Arcserve UDP Part 4 – Recovery

So far in this series I have explained how to protect your data with Arcserve UDP, of course the reason for protecting your data is the ability to recover from any loss of data, so in this part of the UDP series I will discuss the recovery options with Arcserve UDP.

For me it is always been important that the recovery process should be easy and simple, the last thing you want is a complex recovery process at times of stress, it should be intuitive to use for all levels of backup administrators.

Arcserve UDP delivers an excellent set of methods to recover your data quickly such as:

  • File level recovery for Windows and Linux (agent based AND agentless based)
  • Granular Active Directory object and attribute level restore
  • Granular Exchange and Office 365 (email) object restore
  • SQL Database recovery
  • Virtual Machine recovery cross hyper-visor
  • Bare metal recovery (BMR)
  • Instant Virtual machine
  • Virtual standby (local and remote)

So let’s highlight a few recovery methods, first of all File level recovery.

Restoring files can be done in different ways, via the console, via the agent on the server (if present) and via the windows explorer.

When selecting a node from the resource list, you can select the machine and click restore, this will pop up a screen from the agent, or when an agentless backup is used the agent from the proxy. From here you can select a couple of options depending on the source machine. In my example I am restoring files from a Windows virtual machine.

When selecting Browse recovery points you can select the recovery points and browse through the system to find the files to restore

Select the files or folders to restore from the recovery point and click next

In my case I will select the original location and click next for the summary overview

When you click finish the restore starts.

This method works for both Windows and Linux machines and it does not matter if the backup used agents or done agentless.

As you can see this was pretty easy. UDP comes also with another excellent feature. As an admin you can actually browse the recover points on the backup server. If you open the file explorer in Windows and browse to your data store you can change the view of a node

This will change the view of the object and you are now able to double click this object.

And see your recover points, you can double click these to go through the recover point itself

Once your done, don’t forget to change the view back to Windows normal view, it wont affect the backup when you forget this, but it will affect the merge process if this recover point is about to merge into the parent (see post 1 of the series).

Virtual Machine Recovery

From the RPS console you can restore a complete virtual machine. In this example, one of my machines was destroyed by accident and when going in the console you can see that machine greyed out (centosvm02)

Right click the node or select the node and click actions to recover the entire vm and the wizard starts.

Select the Recover VM option from the wizard

Select your recovery point, by default the latest recovery point is selected.  You can decide to restore to the same or alternate location and set some options for resolving conflicts and power on.

Once set, you can view the summary and start the recovery:

The recovery process starts and you can follow the progress in the jobs tab on the console:

And when the job is finished you can check the logs in the logs section.

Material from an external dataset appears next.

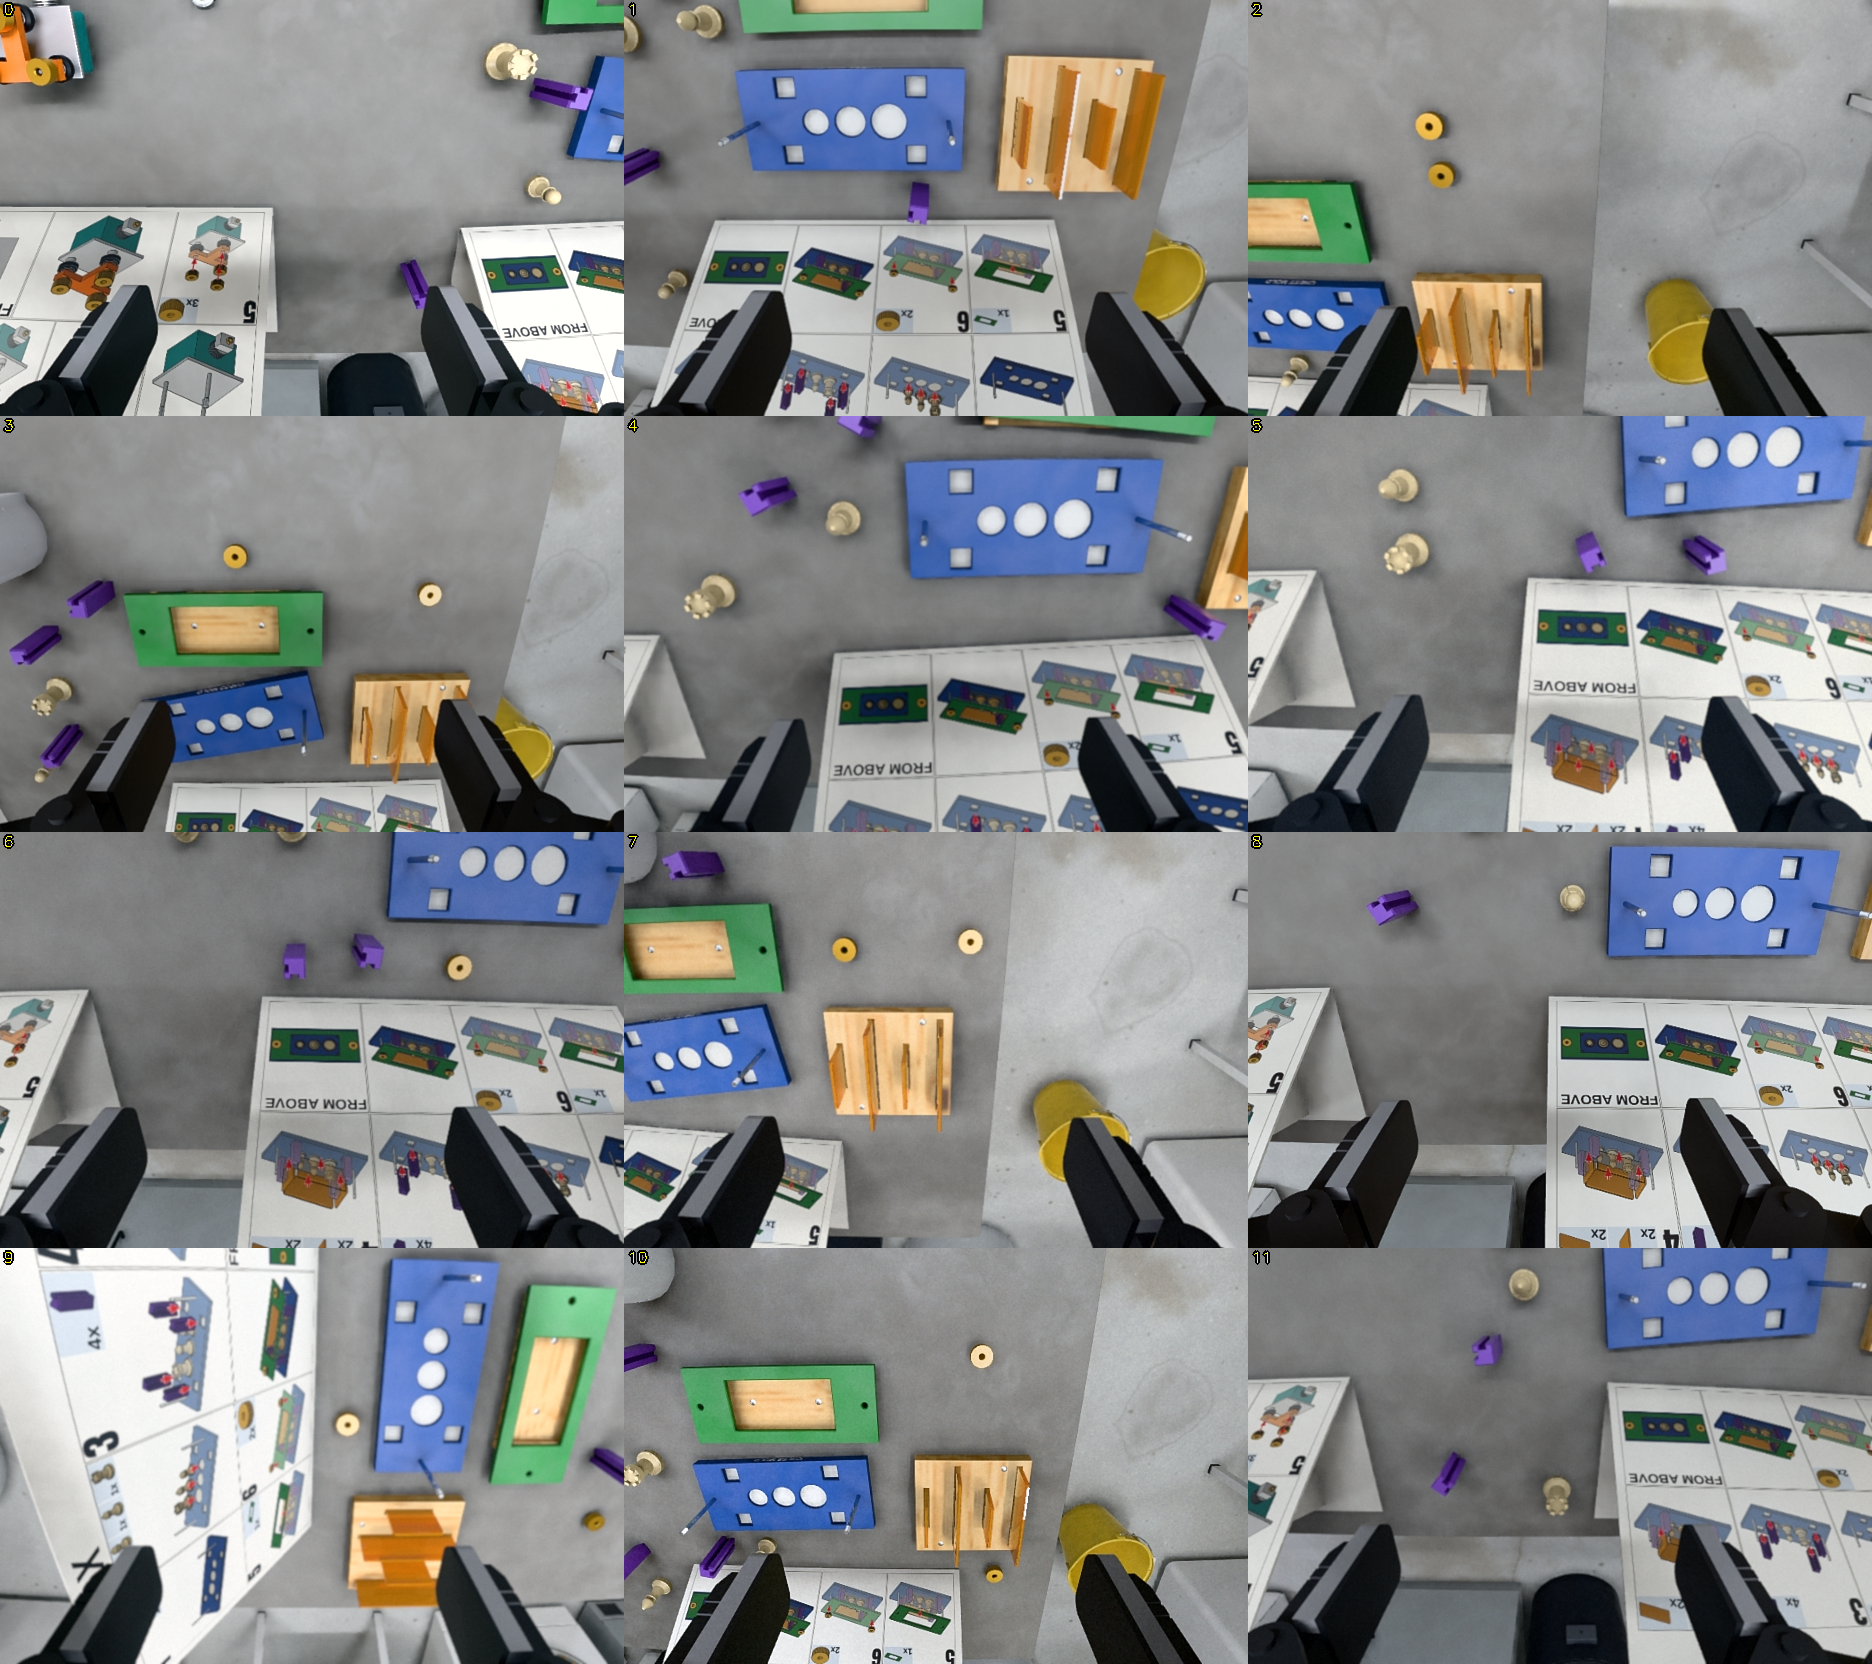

As you can see, this is all pretty straight forward and works very easy in a few clicks.

Bare Metal Recovery / Cross Hyper-visor recovery

To recover a physical machine or a virtual machine from another hyper-visor you can use the BMR

BMR requires you to create a ISO or USB Image first, You can create the BMR boot kit on the RPS console:

You can create the boot kit as an ISO or as USB image and place on the medium of choice or upload to a hyper-visor.

In my scenario, I want to restore a Windows virtual machine that was on Hyper-V to be recovered in my VMware environment.

I will start the by creating an empty virtual machine in vCenter and boot from my BMR ISO.

A wizard will start and from here you can start your recovery

In this screen you have two options, restore from a backup or from a virtual machine. The latter one is used those scenarios, that your source machine went down and you started the machine as an Instant virtual machine, you then have time to source new hardware or create a new virtual machine on your platform to recover from.

Instant virtual machines run from the backup image and therefor it should always be a temporary solution!

In our scenario we will choose to restore from a backup

In this screen, I can choose from browsing a network path or a RPS server, I will choose the RPS server. With the Utilities button in the left bottom corner you can setup your network if you would like to add manual information. In my case the DHCP picked my adapter and I am in the correct subnet.

First of all, fill in the credentials of your RPS server and click connect, once done correctly you can than browse through the datastores and recovery points. I am selecting w2k12r2vm02 which is a Hyper-V virtual machine.

Once selected you than have the option to choose the retention recovery point

In this scenario we will choose the latest recovery point

Select if you want to use express or advanced mode. Advanced mode will provide you options such as basic or dynamic disks or inject additional drivers before the reboot.

A summary is displayed and click OKto start the restore

Again this process can be monitored via the console as well

Once the restore is finished the wizard will help you guide driver injection if the source and target was different, in my case from hyper-v to VMware does provide different drivers in the operating system. The wizard will suggest any drivers if available or if not you will have the option to manually add these.

When done, it is time to reboot

And your machine is ready to use

All in all, you have a great tool set with UDP to recover data easily and quickly in a simple matter.